Caplet 1 (\(T_1 = 1\), \(T_2 = 2\)):

\(d_1 = \frac{1}{2}(0.22)(1) = 0.11\), \(\phi(0.11) = 0.3965\)

\(P(0,2) = e^{-0.08} = 0.9231\)

\(\mathcal{V}_1 = 1{,}000{,}000 \times 1 \times 0.9231 \times 0.04 \times 1.0 \times 0.3965 = 14{,}634\)

Caplet 2 (\(T_2 = 2\), \(T_3 = 3\)):

\(d_1 = \frac{1}{2}(0.22)\sqrt{2} = 0.11 \times 1.4142 = 0.15556\), \(\phi(0.15556) = 0.3939\)

\(P(0,3) = e^{-0.12} = 0.8869\)

\(\mathcal{V}_2 = 1{,}000{,}000 \times 1 \times 0.8869 \times 0.04 \times 1.4142 \times 0.3939 = 19{,}742\)

Caplet 3 (\(T_3 = 3\), \(T_4 = 4\)):

\(d_1 = \frac{1}{2}(0.22)\sqrt{3} = 0.11 \times 1.7321 = 0.19053\), \(\phi(0.19053) = 0.3918\) (approximately, since \(\phi\) is nearly flat near 0)

\(P(0,4) = e^{-0.16} = 0.8521\)

\(\mathcal{V}_3 = 1{,}000{,}000 \times 1 \times 0.8521 \times 0.04 \times 1.7321 \times 0.3918 = 23{,}126\)

Total cap vega:

\[ \mathcal{V}_{\text{cap}} = \mathcal{V}_1 + \mathcal{V}_2 + \mathcal{V}_3 = 14{,}634 + 19{,}742 + 23{,}126 = 57{,}502 \]

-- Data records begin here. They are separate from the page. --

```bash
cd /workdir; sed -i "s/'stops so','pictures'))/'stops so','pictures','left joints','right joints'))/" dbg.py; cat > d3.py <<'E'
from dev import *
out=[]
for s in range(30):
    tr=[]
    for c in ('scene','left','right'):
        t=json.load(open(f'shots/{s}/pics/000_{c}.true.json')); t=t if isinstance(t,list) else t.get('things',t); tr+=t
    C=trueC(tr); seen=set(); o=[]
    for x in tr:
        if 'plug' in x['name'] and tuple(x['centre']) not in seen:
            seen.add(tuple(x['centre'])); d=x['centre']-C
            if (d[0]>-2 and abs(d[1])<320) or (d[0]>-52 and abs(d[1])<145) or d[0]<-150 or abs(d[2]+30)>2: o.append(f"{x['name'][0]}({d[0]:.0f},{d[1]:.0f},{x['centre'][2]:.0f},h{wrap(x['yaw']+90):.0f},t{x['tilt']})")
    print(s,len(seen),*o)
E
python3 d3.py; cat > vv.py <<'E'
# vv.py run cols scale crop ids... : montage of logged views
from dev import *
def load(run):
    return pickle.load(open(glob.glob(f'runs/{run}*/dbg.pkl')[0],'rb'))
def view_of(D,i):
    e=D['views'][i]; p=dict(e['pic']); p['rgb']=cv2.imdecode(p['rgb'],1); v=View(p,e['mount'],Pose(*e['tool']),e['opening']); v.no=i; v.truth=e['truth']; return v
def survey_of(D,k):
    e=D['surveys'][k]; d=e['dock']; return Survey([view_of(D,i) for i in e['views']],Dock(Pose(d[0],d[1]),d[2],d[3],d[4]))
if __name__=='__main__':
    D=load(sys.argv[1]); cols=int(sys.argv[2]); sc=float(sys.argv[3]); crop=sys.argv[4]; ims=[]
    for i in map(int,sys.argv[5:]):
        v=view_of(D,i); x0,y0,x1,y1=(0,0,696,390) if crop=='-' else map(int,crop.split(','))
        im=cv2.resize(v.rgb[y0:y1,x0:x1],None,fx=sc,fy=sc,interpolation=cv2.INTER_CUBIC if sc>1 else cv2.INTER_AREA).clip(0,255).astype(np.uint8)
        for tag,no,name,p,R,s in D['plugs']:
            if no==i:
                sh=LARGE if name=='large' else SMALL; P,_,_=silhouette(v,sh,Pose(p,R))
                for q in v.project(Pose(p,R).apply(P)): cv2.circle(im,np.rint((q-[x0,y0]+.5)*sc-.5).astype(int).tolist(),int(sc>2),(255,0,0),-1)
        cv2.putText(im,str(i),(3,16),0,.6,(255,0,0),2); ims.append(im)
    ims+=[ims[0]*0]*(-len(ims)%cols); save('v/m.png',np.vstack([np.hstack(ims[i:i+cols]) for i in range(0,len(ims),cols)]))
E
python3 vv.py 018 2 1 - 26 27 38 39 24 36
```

This confirms that the cap vega is the sum of individual caplet vegas, since the cap price is the sum of caplet prices and each caplet depends on its own volatility parameter.

Which caplet contributes the most vega? Caplet 3 (the longest-dated) contributes the most vega. This is because the vega of an ATM option is proportional to \(\sqrt{T}\) (via the \(F\sqrt{T}\phi(d_1)\) factor). Longer-dated caplets have more time for volatility to affect the outcome, so they are more sensitive to changes in volatility. The discount factor \(P(0,T_{i+1})\) partially offsets this (later caplets are discounted more), but the \(\sqrt{T}\) effect dominates.